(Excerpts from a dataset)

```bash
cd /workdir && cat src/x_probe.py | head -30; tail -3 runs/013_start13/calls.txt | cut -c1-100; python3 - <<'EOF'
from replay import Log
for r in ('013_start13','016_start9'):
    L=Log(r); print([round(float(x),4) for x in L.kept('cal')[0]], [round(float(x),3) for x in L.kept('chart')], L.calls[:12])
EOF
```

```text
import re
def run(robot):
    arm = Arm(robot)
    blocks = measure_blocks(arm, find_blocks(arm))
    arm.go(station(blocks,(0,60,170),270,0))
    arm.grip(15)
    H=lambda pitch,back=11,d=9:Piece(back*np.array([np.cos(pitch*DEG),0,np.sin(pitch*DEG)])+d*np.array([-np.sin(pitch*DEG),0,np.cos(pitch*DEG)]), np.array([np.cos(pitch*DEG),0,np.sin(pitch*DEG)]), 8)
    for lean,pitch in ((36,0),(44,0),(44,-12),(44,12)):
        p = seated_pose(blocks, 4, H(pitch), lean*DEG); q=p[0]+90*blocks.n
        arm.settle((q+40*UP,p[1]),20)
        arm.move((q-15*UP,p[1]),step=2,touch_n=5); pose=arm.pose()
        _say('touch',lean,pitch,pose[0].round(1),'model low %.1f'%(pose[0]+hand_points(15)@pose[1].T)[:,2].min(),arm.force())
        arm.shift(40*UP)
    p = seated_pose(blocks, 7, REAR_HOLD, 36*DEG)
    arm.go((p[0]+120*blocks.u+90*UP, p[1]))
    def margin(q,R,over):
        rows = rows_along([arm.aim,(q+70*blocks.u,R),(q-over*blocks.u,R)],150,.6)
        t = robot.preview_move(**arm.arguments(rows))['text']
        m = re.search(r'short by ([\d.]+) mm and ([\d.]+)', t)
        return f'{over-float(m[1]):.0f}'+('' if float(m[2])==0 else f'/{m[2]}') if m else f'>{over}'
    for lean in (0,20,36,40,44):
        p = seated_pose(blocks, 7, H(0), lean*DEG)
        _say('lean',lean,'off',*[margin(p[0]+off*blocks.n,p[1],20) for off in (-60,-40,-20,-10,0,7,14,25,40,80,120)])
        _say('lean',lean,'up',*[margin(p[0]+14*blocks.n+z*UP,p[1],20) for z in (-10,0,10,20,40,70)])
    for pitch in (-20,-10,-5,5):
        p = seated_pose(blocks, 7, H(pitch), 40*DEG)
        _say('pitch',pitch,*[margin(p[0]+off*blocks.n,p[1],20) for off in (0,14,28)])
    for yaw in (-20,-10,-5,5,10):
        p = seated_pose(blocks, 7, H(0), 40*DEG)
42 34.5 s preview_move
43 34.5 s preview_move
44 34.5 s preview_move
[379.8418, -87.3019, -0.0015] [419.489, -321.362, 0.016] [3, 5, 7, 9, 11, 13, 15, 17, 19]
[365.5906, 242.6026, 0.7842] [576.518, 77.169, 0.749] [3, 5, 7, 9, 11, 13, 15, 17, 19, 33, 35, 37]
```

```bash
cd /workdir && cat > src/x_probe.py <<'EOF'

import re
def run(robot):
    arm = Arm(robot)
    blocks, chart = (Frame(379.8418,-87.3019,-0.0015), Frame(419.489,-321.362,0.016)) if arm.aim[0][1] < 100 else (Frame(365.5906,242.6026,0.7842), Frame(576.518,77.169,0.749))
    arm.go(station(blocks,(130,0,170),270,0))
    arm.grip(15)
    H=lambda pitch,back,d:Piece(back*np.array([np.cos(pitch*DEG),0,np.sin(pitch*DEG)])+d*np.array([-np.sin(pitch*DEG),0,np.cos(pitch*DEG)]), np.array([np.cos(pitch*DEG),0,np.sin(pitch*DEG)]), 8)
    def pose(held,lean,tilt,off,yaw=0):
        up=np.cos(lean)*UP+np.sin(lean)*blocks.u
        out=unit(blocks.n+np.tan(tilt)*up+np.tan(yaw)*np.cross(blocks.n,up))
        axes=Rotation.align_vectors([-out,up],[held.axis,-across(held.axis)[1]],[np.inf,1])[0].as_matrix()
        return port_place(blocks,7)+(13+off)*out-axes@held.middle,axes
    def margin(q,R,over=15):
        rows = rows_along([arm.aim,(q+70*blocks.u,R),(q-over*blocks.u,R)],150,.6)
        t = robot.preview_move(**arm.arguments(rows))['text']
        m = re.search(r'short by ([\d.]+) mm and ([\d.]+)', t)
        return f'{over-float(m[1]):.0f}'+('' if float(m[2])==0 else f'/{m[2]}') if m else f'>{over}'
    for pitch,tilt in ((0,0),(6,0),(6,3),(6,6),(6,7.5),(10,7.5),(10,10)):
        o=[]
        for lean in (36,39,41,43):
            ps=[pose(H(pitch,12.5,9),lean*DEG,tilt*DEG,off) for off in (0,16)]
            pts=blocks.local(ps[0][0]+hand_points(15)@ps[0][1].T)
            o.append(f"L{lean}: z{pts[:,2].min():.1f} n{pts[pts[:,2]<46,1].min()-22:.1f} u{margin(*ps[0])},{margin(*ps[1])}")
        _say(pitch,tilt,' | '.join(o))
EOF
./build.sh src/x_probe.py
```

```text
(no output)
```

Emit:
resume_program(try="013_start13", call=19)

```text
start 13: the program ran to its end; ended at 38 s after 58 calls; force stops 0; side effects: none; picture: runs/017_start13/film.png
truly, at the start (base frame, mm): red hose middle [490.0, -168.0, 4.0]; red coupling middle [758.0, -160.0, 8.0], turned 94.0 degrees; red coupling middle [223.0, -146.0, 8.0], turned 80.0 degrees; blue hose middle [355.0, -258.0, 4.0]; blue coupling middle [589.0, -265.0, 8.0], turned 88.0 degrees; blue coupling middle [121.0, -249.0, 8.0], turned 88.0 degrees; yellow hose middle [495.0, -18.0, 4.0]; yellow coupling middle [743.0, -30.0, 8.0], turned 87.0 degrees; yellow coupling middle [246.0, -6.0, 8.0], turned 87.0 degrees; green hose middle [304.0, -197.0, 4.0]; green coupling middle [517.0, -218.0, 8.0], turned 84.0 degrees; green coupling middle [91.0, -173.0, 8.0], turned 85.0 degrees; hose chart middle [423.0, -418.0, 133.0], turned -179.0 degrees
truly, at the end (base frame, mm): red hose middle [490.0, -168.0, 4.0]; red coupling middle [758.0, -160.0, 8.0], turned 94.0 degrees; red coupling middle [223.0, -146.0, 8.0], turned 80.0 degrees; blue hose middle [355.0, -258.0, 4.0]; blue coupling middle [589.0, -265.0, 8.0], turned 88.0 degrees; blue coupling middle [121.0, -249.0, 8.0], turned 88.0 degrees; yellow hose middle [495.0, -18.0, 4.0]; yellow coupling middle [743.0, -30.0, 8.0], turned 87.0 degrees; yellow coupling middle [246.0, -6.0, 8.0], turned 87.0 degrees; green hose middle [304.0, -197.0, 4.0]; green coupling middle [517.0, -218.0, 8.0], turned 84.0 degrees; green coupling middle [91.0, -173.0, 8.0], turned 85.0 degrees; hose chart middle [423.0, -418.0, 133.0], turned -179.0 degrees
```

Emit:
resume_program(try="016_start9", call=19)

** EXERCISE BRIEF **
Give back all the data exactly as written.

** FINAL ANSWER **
```bash
cd /workdir && cat src/x_probe.py | head -30; tail -3 runs/013_start13/calls.txt | cut -c1-100; python3 - <<'EOF'
from replay import Log
for r in ('013_start13','016_start9'):
    L=Log(r); print([round(float(x),4) for x in L.kept('cal')[0]], [round(float(x),3) for x in L.kept('chart')], L.calls[:12])
EOF
```

```text
import re
def run(robot):
    arm = Arm(robot)
    blocks = measure_blocks(arm, find_blocks(arm))
    arm.go(station(blocks,(0,60,170),270,0))
    arm.grip(15)
    H=lambda pitch,back=11,d=9:Piece(back*np.array([np.cos(pitch*DEG),0,np.sin(pitch*DEG)])+d*np.array([-np.sin(pitch*DEG),0,np.cos(pitch*DEG)]), np.array([np.cos(pitch*DEG),0,np.sin(pitch*DEG)]), 8)
    for lean,pitch in ((36,0),(44,0),(44,-12),(44,12)):
        p = seated_pose(blocks, 4, H(pitch), lean*DEG); q=p[0]+90*blocks.n
        arm.settle((q+40*UP,p[1]),20)
        arm.move((q-15*UP,p[1]),step=2,touch_n=5); pose=arm.pose()
        _say('touch',lean,pitch,pose[0].round(1),'model low %.1f'%(pose[0]+hand_points(15)@pose[1].T)[:,2].min(),arm.force())
        arm.shift(40*UP)
    p = seated_pose(blocks, 7, REAR_HOLD, 36*DEG)
    arm.go((p[0]+120*blocks.u+90*UP, p[1]))
    def margin(q,R,over):
        rows = rows_along([arm.aim,(q+70*blocks.u,R),(q-over*blocks.u,R)],150,.6)
        t = robot.preview_move(**arm.arguments(rows))['text']
        m = re.search(r'short by ([\d.]+) mm and ([\d.]+)', t)
        return f'{over-float(m[1]):.0f}'+('' if float(m[2])==0 else f'/{m[2]}') if m else f'>{over}'
    for lean in (0,20,36,40,44):
        p = seated_pose(blocks, 7, H(0), lean*DEG)
        _say('lean',lean,'off',*[margin(p[0]+off*blocks.n,p[1],20) for off in (-60,-40,-20,-10,0,7,14,25,40,80,120)])
        _say('lean',lean,'up',*[margin(p[0]+14*blocks.n+z*UP,p[1],20) for z in (-10,0,10,20,40,70)])
    for pitch in (-20,-10,-5,5):
        p = seated_pose(blocks, 7, H(pitch), 40*DEG)
        _say('pitch',pitch,*[margin(p[0]+off*blocks.n,p[1],20) for off in (0,14,28)])
    for yaw in (-20,-10,-5,5,10):
        p = seated_pose(blocks, 7, H(0), 40*DEG)
42 34.5 s preview_move
43 34.5 s preview_move
44 34.5 s preview_move
[379.8418, -87.3019, -0.0015] [419.489, -321.362, 0.016] [3, 5, 7, 9, 11, 13, 15, 17, 19]
[365.5906, 242.6026, 0.7842] [576.518, 77.169, 0.749] [3, 5, 7, 9, 11, 13, 15, 17, 19, 33, 35, 37]
```

```bash
cd /workdir && cat > src/x_probe.py <<'EOF'

import re
def run(robot):
    arm = Arm(robot)
    blocks, chart = (Frame(379.8418,-87.3019,-0.0015), Frame(419.489,-321.362,0.016)) if arm.aim[0][1] < 100 else (Frame(365.5906,242.6026,0.7842), Frame(576.518,77.169,0.749))
    arm.go(station(blocks,(130,0,170),270,0))
    arm.grip(15)
    H=lambda pitch,back,d:Piece(back*np.array([np.cos(pitch*DEG),0,np.sin(pitch*DEG)])+d*np.array([-np.sin(pitch*DEG),0,np.cos(pitch*DEG)]), np.array([np.cos(pitch*DEG),0,np.sin(pitch*DEG)]), 8)
    def pose(held,lean,tilt,off,yaw=0):
        up=np.cos(lean)*UP+np.sin(lean)*blocks.u
        out=unit(blocks.n+np.tan(tilt)*up+np.tan(yaw)*np.cross(blocks.n,up))
        axes=Rotation.align_vectors([-out,up],[held.axis,-across(held.axis)[1]],[np.inf,1])[0].as_matrix()
        return port_place(blocks,7)+(13+off)*out-axes@held.middle,axes
    def margin(q,R,over=15):
        rows = rows_along([arm.aim,(q+70*blocks.u,R),(q-over*blocks.u,R)],150,.6)
        t = robot.preview_move(**arm.arguments(rows))['text']
        m = re.search(r'short by ([\d.]+) mm and ([\d.]+)', t)
        return f'{over-float(m[1]):.0f}'+('' if float(m[2])==0 else f'/{m[2]}') if m else f'>{over}'
    for pitch,tilt in ((0,0),(6,0),(6,3),(6,6),(6,7.5),(10,7.5),(10,10)):
        o=[]
        for lean in (36,39,41,43):
            ps=[pose(H(pitch,12.5,9),lean*DEG,tilt*DEG,off) for off in (0,16)]
            pts=blocks.local(ps[0][0]+hand_points(15)@ps[0][1].T)
            o.append(f"L{lean}: z{pts[:,2].min():.1f} n{pts[pts[:,2]<46,1].min()-22:.1f} u{margin(*ps[0])},{margin(*ps[1])}")
        _say(pitch,tilt,' | '.join(o))
EOF
./build.sh src/x_probe.py
```

```text
(no output)
```

Emit:
resume_program(try="013_start13", call=19)

```text
start 13: the program ran to its end; ended at 38 s after 58 calls; force stops 0; side effects: none; picture: runs/017_start13/film.png
truly, at the start (base frame, mm): red hose middle [490.0, -168.0, 4.0]; red coupling middle [758.0, -160.0, 8.0], turned 94.0 degrees; red coupling middle [223.0, -146.0, 8.0], turned 80.0 degrees; blue hose middle [355.0, -258.0, 4.0]; blue coupling middle [589.0, -265.0, 8.0], turned 88.0 degrees; blue coupling middle [121.0, -249.0, 8.0], turned 88.0 degrees; yellow hose middle [495.0, -18.0, 4.0]; yellow coupling middle [743.0, -30.0, 8.0], turned 87.0 degrees; yellow coupling middle [246.0, -6.0, 8.0], turned 87.0 degrees; green hose middle [304.0, -197.0, 4.0]; green coupling middle [517.0, -218.0, 8.0], turned 84.0 degrees; green coupling middle [91.0, -173.0, 8.0], turned 85.0 degrees; hose chart middle [423.0, -418.0, 133.0], turned -179.0 degrees
truly, at the end (base frame, mm): red hose middle [490.0, -168.0, 4.0]; red coupling middle [758.0, -160.0, 8.0], turned 94.0 degrees; red coupling middle [223.0, -146.0, 8.0], turned 80.0 degrees; blue hose middle [355.0, -258.0, 4.0]; blue coupling middle [589.0, -265.0, 8.0], turned 88.0 degrees; blue coupling middle [121.0, -249.0, 8.0], turned 88.0 degrees; yellow hose middle [495.0, -18.0, 4.0]; yellow coupling middle [743.0, -30.0, 8.0], turned 87.0 degrees; yellow coupling middle [246.0, -6.0, 8.0], turned 87.0 degrees; green hose middle [304.0, -197.0, 4.0]; green coupling middle [517.0, -218.0, 8.0], turned 84.0 degrees; green coupling middle [91.0, -173.0, 8.0], turned 85.0 degrees; hose chart middle [423.0, -418.0, 133.0], turned -179.0 degrees
```

Emit:
resume_program(try="016_start9", call=19)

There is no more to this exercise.